Apple on Defense: Nokia Fires Back


Last Friday Cupertino, Calif.-based Apple won a ruling from an US International Trade Commission judge stating that it wasn't violating Nokia’s rights on five patents. Without hesitation, in what must have been planned timing, Nokia filed a second complaintwith the US International Trade Commission, claiming that Apple’s iPhone and other products infringed on six more patents. The Nokia Press Release stated:

"Our latest ITC filing means we now have 46 Nokia patents in suit against Apple, many filed more than 10 years before Apple made its first iPhone," said Paul Melin, Vice President, Intellectual Property at Nokia. "Nokia is a leading innovator in technologies needed to build great mobile products and Apple must stop building its products using Nokia's proprietary innovation."

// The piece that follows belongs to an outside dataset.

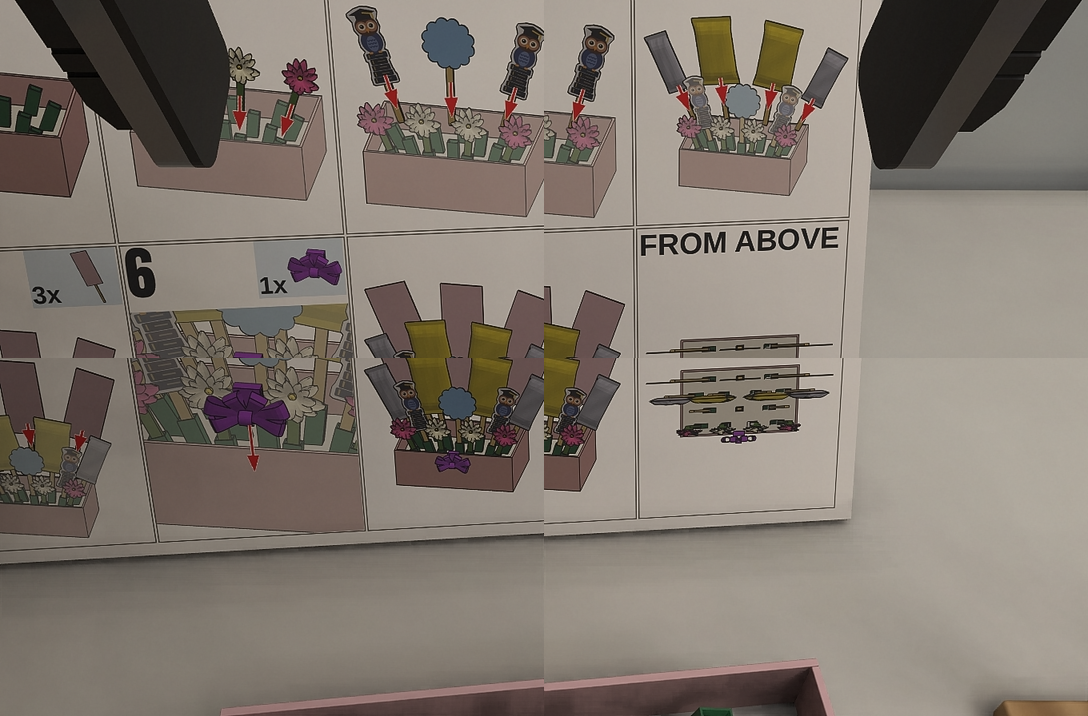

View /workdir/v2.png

Last month we blogged about the Nokia CEO’s bold new direction in adopting a new operating system for their SmartPhones, and now we see that boldness extends to taking an aggressive stance in seeking a significant royalty from Apple’s nearly $40B in annual sales.

Florian Mueller, FossPatents, has done the best analysis. Are we witnessing an awakening of a giant? Though Nokia and Apple are in the same space, Nokia was there first, at least with respect to protecting their innovations if not to exploiting them, and owns a relevant patent portfolio that might overwhelm Apple's.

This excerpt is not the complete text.